Accuracy is measured at checkpoints: {500, 1,000, 5,000, 10,000, 20,000, 50,000, 75,000, 100,000, 125,000, 150,000} steps.
All supervised models are trained with:
- Optimizer: Adam (default learning rate)
- Loss function: Sparse categorical cross-entropy
- Batch size: 32
- Early stopping: Training is halted if validation loss does not improve for a patience window of 30–50 epochs, with a maximum of 1,000 epochs.

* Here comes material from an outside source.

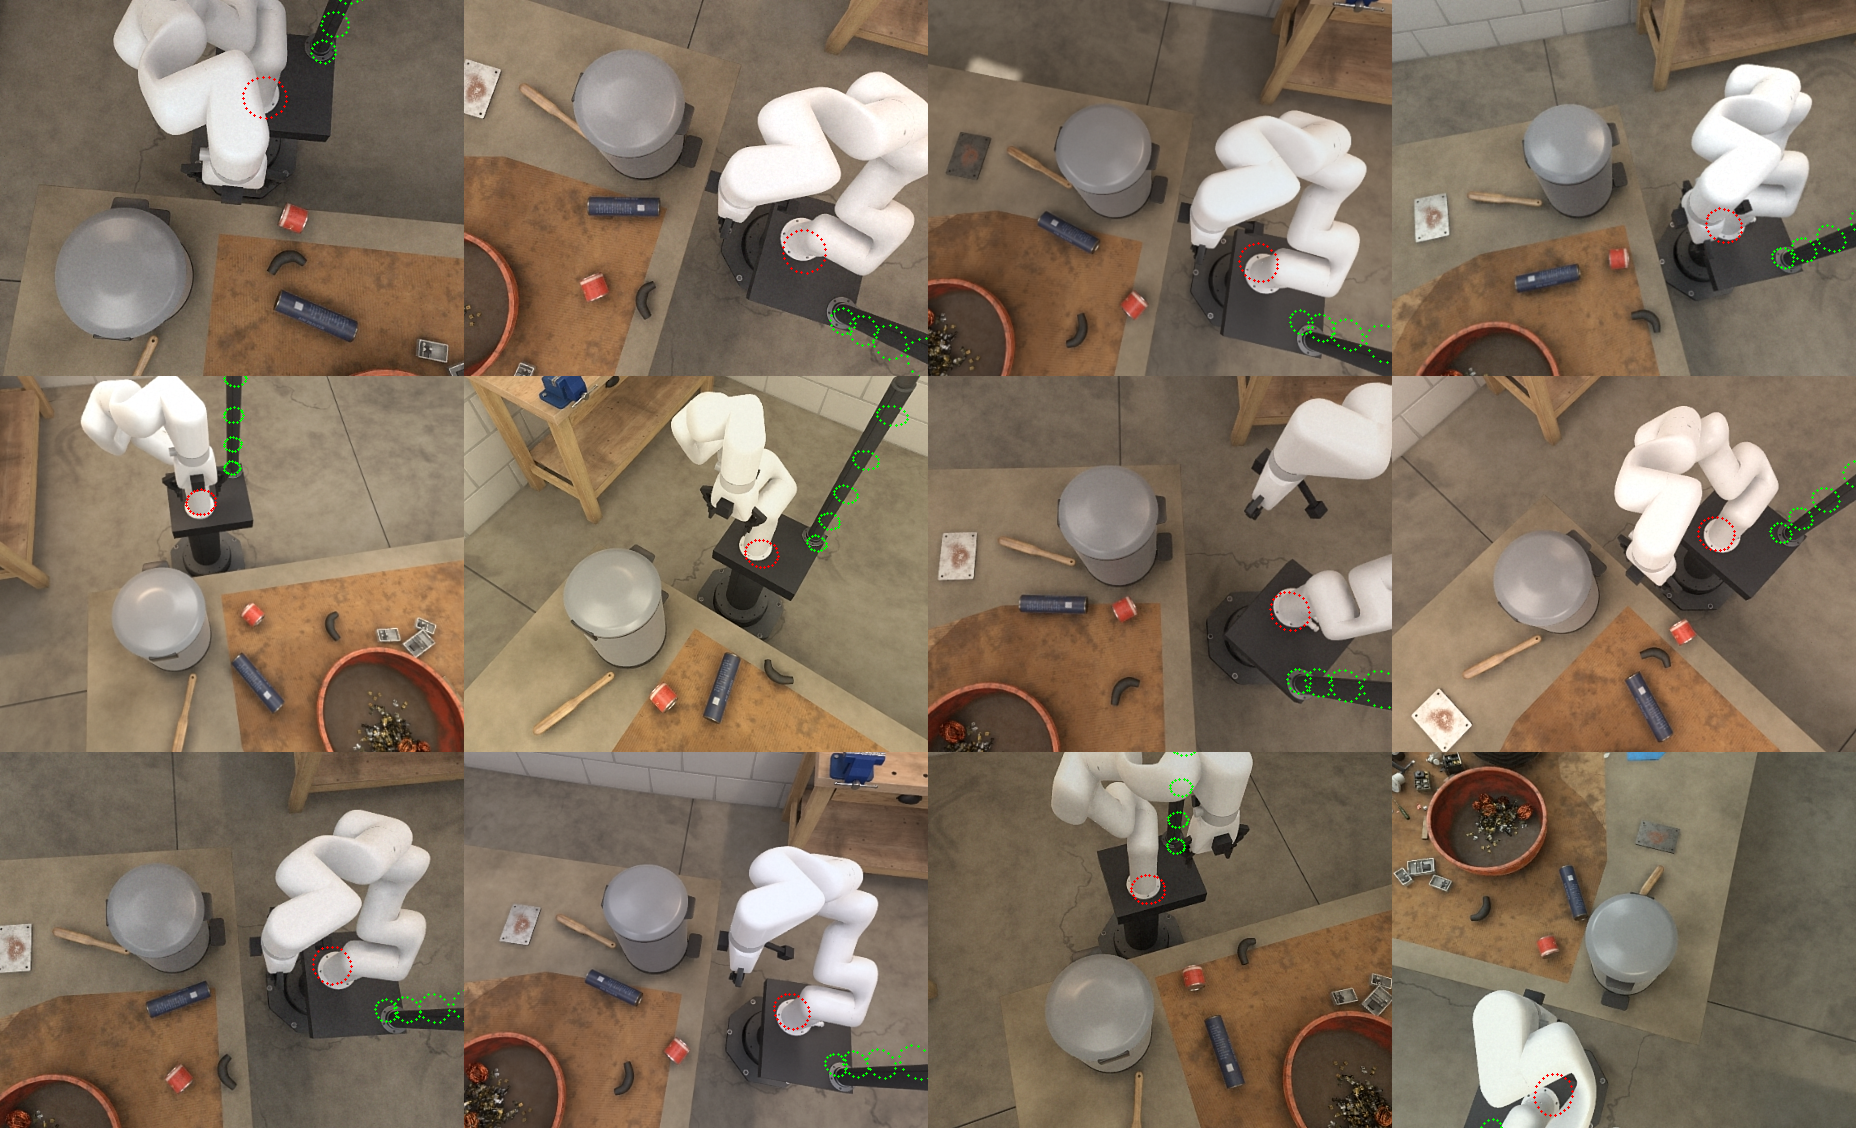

CNNs exploit local spatial structure in the 15×15 pressure grid through learned convolutional filters. The architecture for the pressure-only model:
| Layer | Configuration |
|---|---|
| Conv2D | 32 filters, 3×3 kernel, ReLU |
| Conv2D | 64 filters, 3×3 kernel, ReLU |
| MaxPooling2D | 2×2 pool |
| Conv2D | 128 filters, 3×3 kernel, ReLU |
| MaxPooling2D | 2×2 pool |
| Flatten | — |
| Dense | 128 units, ReLU |
| Dense | 64 units, ReLU |
| Dense (output) | 4 units, Softmax |
For the pressure + wind model, the input shape is extended to (15, 15, 2) to accommodate the dual-channel tensor, and the final convolutional block is simplified (Dropout 0.25 added after pooling).
A SimpleRNN treats each row of the 15×15 spatial grid as a timestep, processing the grid as a sequence of 15 vectors of length 15. Architecture:
| Layer | Configuration |
|---|---|
| SimpleRNN | 64 units, input shape (15, 15) |
| Dense (output) | 4 units, Sigmoid/Softmax |
For the dual-feature model, a Lambda layer extracts the primary channel before the RNN.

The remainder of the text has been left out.